SAN FRANCISCO – After spending several years making multiple efforts to launder a miscalculation made in the 2021 NBA draft, the Warriors on Wednesday night finally threw up their hands in belated capitulation.
The Jonathan Kuminga Project is over. The divorce is finalized. The fantasy that was visualized never materialized.
The Warriors, per a league source, sent Kuminga, along with Buddy Hield, to the Atlanta Hawks in exchange for veteran big man Kristaps Porzingis in a deal first reported by ESPN.
At 7-foot-2, Porzingis addresses Golden State’s acute need for size, but he comes with considerable risk. He has an extensive injury history. He missed 40 games last season and has played only 17 of 52 this season. The Warriors like his size and they love his 30.7 million contract, which expires this summer.
The Warriors, according to sources, have not completely shut off their phones. They continue to ponder other potential moves before the NBA trade deadline at noon Thursday.
Moving Kuminga, however, was a priority.
Selected seventh overall in the ’21 draft, Kuminga came to the Warriors at age 18, a superior athlete with a very raw game. As he and the Warriors sought a measure of synthesis, his performance alternated between good and bad, exhilarating and frustrating, which factored into inconsistent playing time. Not until the 2024-25 season did both sides concede the obvious and conclude that their differences were irreconcilable.
Yet it took more than a full year of estrangement for the Warriors and Kuminga to reach their desired destination. A formal split.
The relationship, really, was doomed from the start. Golden State had a strong core, with Draymond Green and a returning Klay Thompson supporting Curry. The Warriors envisioned Kuminga, who grew up in the Democratic Republic of Congo, would grow into a star who would be a fixture in their next core. They revamped their development staff, coaxing Jama Mahlalela, another native of Africa, from the Toronto Raptors, to foster JK’s development.
Mahlalela lasted two seasons before going back to Toronto.
Kuminga remained on the roster, growing increasingly frustrated with shuttling in and out of the starting lineup and being in and out of team’s rotation.

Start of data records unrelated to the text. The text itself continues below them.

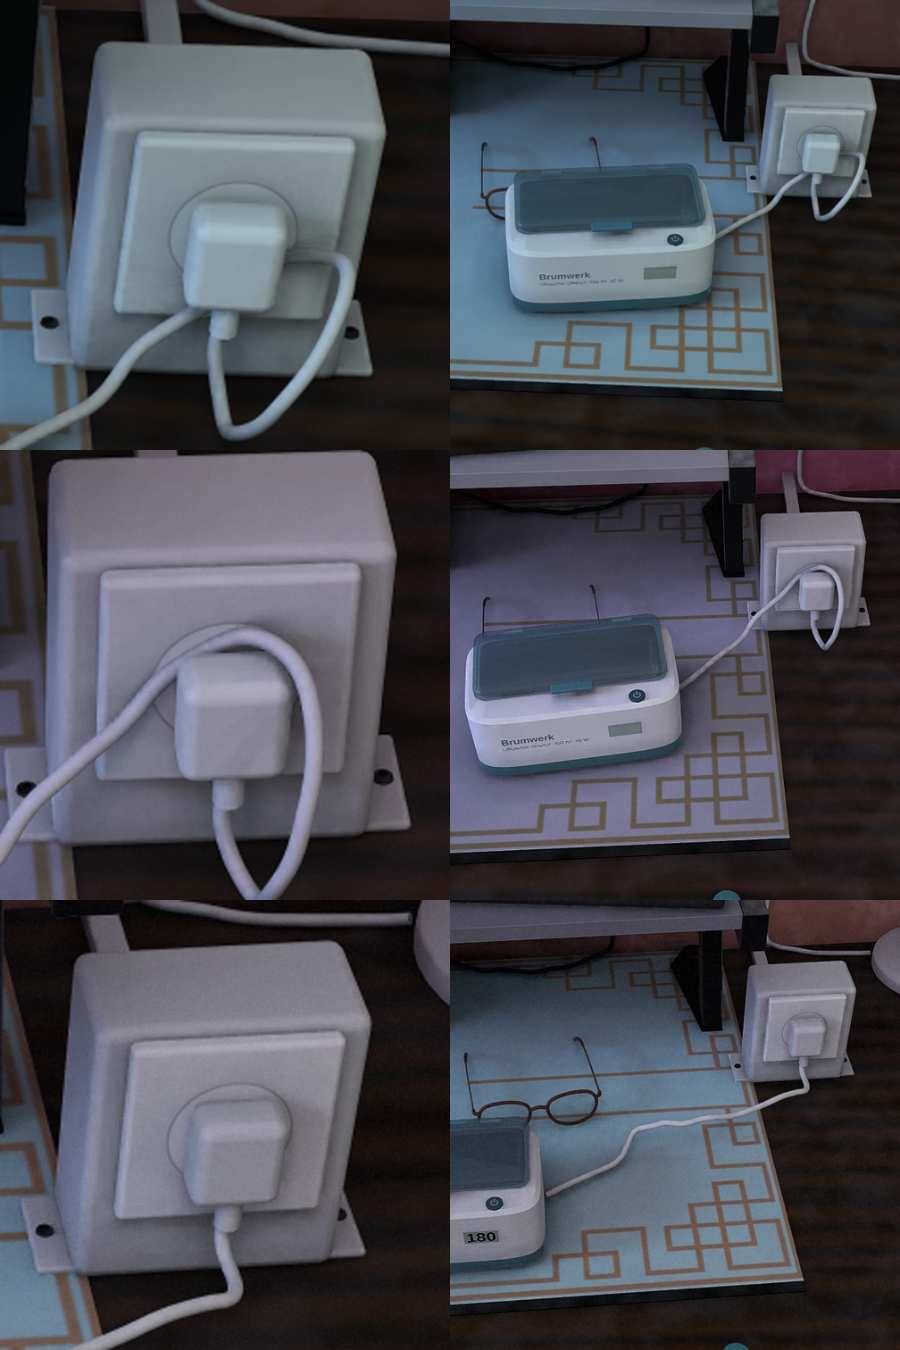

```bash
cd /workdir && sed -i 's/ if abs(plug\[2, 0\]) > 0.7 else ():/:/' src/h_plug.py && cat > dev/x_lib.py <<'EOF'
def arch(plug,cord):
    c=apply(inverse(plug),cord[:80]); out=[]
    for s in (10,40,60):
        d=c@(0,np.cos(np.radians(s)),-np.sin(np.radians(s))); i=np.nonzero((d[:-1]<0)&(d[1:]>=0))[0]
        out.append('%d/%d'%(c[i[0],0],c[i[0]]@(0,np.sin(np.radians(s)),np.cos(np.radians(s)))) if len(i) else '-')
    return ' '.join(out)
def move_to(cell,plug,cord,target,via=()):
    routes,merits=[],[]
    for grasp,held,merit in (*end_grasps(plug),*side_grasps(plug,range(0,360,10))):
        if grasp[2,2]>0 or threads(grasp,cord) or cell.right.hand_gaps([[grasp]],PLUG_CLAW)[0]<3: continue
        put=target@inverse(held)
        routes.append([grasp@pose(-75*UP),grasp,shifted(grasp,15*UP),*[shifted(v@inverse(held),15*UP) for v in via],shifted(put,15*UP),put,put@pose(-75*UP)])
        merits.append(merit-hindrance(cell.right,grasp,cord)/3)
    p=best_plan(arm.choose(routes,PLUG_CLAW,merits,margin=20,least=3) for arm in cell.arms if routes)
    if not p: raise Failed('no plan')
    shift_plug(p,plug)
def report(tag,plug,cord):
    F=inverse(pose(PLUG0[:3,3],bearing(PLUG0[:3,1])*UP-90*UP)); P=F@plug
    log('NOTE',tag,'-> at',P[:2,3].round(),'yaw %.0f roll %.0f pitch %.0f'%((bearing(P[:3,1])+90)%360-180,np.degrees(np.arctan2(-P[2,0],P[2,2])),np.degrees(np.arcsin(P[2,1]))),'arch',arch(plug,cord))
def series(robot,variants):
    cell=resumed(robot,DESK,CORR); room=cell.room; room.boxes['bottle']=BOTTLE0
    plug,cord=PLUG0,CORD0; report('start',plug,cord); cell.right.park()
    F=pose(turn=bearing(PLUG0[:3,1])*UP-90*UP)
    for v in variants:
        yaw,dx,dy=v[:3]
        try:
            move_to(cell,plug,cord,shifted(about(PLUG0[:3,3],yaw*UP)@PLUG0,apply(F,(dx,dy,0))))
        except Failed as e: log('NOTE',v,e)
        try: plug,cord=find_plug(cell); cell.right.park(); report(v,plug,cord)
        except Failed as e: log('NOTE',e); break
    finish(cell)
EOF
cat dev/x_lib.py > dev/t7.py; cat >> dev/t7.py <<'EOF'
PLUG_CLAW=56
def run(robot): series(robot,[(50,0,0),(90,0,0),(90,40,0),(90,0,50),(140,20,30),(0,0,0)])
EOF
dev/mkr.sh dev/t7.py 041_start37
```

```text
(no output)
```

Either Kuminga or coach Steve Kerr had to make an adjustment, and it wasn’t going to be Kerr.
Golden State, under Kerr, operates with the same offensive formula that in 2015 brought the franchise its first championship in 40 years, followed by three more, and delivered five consecutive trips to the NBA Finals. The Warriors are a band, and Stephen Curry is the lead singer whose mere presence makes offense easier for his teammates.
Aafter Curry went down with a hamstring injury last May in Game 1 of the Western Conference semifinals against the Minnesota Timberwolves, and Kuminga came out of deep freeze to put up four potent scoring performances in losses, Kerr doubled down on his commitment to the Curry-centric blueprint.
“Here’s what I know: We have Steph Curry on our team, who’s one of the greatest players of all time,” Kerr said. “He’s also maybe the most unique superstar of all time. What makes him special is his on- and off-ball prowess. The best way to maximize Steph is to put him in pick-and-roll and then to have him fly off screens. I think that’s been proven over the last decade how powerful that can be.
“He is our sun. This is the solar system. He is our sun. You’re not going to duplicate Steph any time soon.”
Kuminga at his best is a solo artist on offense. Give him the ball, let him work inside the arc and perhaps be rewarded. In four-plus years with the Warriors, JK proved to be a misfit within a system that is most effective with players – including future Hall of Fame scorers Kevin Durant and Klay Thompson – able to decipher how to best exploit Curry’s gravity and manipulation of defenses.
Kuminga yearned to hold the mic that, by design, belonged in the hands of Curry.
“I’m probably disappointed it hasn’t worked out better,” general manager Mike Dunleavy said of the Warriors-Kuminga venture. “But, you know, it is what it is.”
It didn’t work out better because it was a gamble from the start. Kuminga was too raw to offer much to the Curry-Green-Thompson core. When Thompson left to join the Dallas Mavericks in the summer of2024, Kuminga still had not become the player the Warriors imagined he’d be.
Maybe he will become a star in Atlanta – and I hope he does – but it surely was not going to happen with Golden State.